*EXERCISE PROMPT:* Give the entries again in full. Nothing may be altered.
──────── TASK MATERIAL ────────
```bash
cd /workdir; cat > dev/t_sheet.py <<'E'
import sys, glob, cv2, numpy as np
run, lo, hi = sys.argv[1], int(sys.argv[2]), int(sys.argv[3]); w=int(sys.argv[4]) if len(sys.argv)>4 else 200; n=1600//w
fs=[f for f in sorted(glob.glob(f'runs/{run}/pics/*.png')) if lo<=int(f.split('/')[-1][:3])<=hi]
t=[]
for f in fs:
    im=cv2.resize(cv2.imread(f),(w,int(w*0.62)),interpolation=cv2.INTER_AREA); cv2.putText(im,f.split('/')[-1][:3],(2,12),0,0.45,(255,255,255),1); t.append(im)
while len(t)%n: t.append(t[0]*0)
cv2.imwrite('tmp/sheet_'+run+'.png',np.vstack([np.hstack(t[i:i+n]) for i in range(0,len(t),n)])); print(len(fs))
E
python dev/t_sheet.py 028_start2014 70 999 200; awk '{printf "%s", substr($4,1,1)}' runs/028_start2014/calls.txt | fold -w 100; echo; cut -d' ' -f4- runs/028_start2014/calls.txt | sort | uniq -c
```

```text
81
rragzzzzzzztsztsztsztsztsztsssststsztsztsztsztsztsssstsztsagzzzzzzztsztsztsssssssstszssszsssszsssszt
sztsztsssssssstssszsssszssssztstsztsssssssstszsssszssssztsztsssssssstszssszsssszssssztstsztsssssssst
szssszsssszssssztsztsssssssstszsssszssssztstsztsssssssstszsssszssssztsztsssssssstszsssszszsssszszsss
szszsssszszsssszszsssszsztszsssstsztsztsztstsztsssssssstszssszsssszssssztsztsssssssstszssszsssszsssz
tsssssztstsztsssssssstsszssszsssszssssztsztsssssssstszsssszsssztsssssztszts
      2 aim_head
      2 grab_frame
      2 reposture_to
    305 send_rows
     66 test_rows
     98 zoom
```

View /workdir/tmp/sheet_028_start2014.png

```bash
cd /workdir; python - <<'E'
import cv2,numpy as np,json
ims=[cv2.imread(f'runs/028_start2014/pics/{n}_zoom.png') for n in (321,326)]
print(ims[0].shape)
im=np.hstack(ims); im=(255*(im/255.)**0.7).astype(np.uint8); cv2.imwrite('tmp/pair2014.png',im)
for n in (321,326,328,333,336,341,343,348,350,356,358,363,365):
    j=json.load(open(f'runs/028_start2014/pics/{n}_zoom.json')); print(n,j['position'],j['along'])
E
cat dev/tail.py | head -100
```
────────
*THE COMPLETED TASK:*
```bash
cd /workdir; cat > dev/t_sheet.py <<'E'
import sys, glob, cv2, numpy as np
run, lo, hi = sys.argv[1], int(sys.argv[2]), int(sys.argv[3]); w=int(sys.argv[4]) if len(sys.argv)>4 else 200; n=1600//w
fs=[f for f in sorted(glob.glob(f'runs/{run}/pics/*.png')) if lo<=int(f.split('/')[-1][:3])<=hi]
t=[]
for f in fs:
    im=cv2.resize(cv2.imread(f),(w,int(w*0.62)),interpolation=cv2.INTER_AREA); cv2.putText(im,f.split('/')[-1][:3],(2,12),0,0.45,(255,255,255),1); t.append(im)
while len(t)%n: t.append(t[0]*0)
cv2.imwrite('tmp/sheet_'+run+'.png',np.vstack([np.hstack(t[i:i+n]) for i in range(0,len(t),n)])); print(len(fs))
E
python dev/t_sheet.py 028_start2014 70 999 200; awk '{printf "%s", substr($4,1,1)}' runs/028_start2014/calls.txt | fold -w 100; echo; cut -d' ' -f4- runs/028_start2014/calls.txt | sort | uniq -c
```

```text
81
rragzzzzzzztsztsztsztsztsztsssststsztsztsztsztsztsssstsztsagzzzzzzztsztsztsssssssstszssszsssszsssszt
sztsztsssssssstssszsssszssssztstsztsssssssstszsssszssssztsztsssssssstszssszsssszssssztstsztsssssssst
szssszsssszssssztsztsssssssstszsssszssssztstsztsssssssstszsssszssssztsztsssssssstszsssszszsssszszsss
szszsssszszsssszszsssszsztszsssstsztsztsztstsztsssssssstszssszsssszssssztsztsssssssstszssszsssszsssz
tsssssztstsztsssssssstsszssszsssszssssztsztsssssssstszsssszsssztsssssztszts
      2 aim_head
      2 grab_frame
      2 reposture_to
    305 send_rows
     66 test_rows
     98 zoom
```

View /workdir/tmp/sheet_028_start2014.png

```bash
cd /workdir; python - <<'E'
import cv2,numpy as np,json
ims=[cv2.imread(f'runs/028_start2014/pics/{n}_zoom.png') for n in (321,326)]
print(ims[0].shape)
im=np.hstack(ims); im=(255*(im/255.)**0.7).astype(np.uint8); cv2.imwrite('tmp/pair2014.png',im)
for n in (321,326,328,333,336,341,343,348,350,356,358,363,365):
    j=json.load(open(f'runs/028_start2014/pics/{n}_zoom.json')); print(n,j['position'],j['along'])
E
cat dev/tail.py | head -100
```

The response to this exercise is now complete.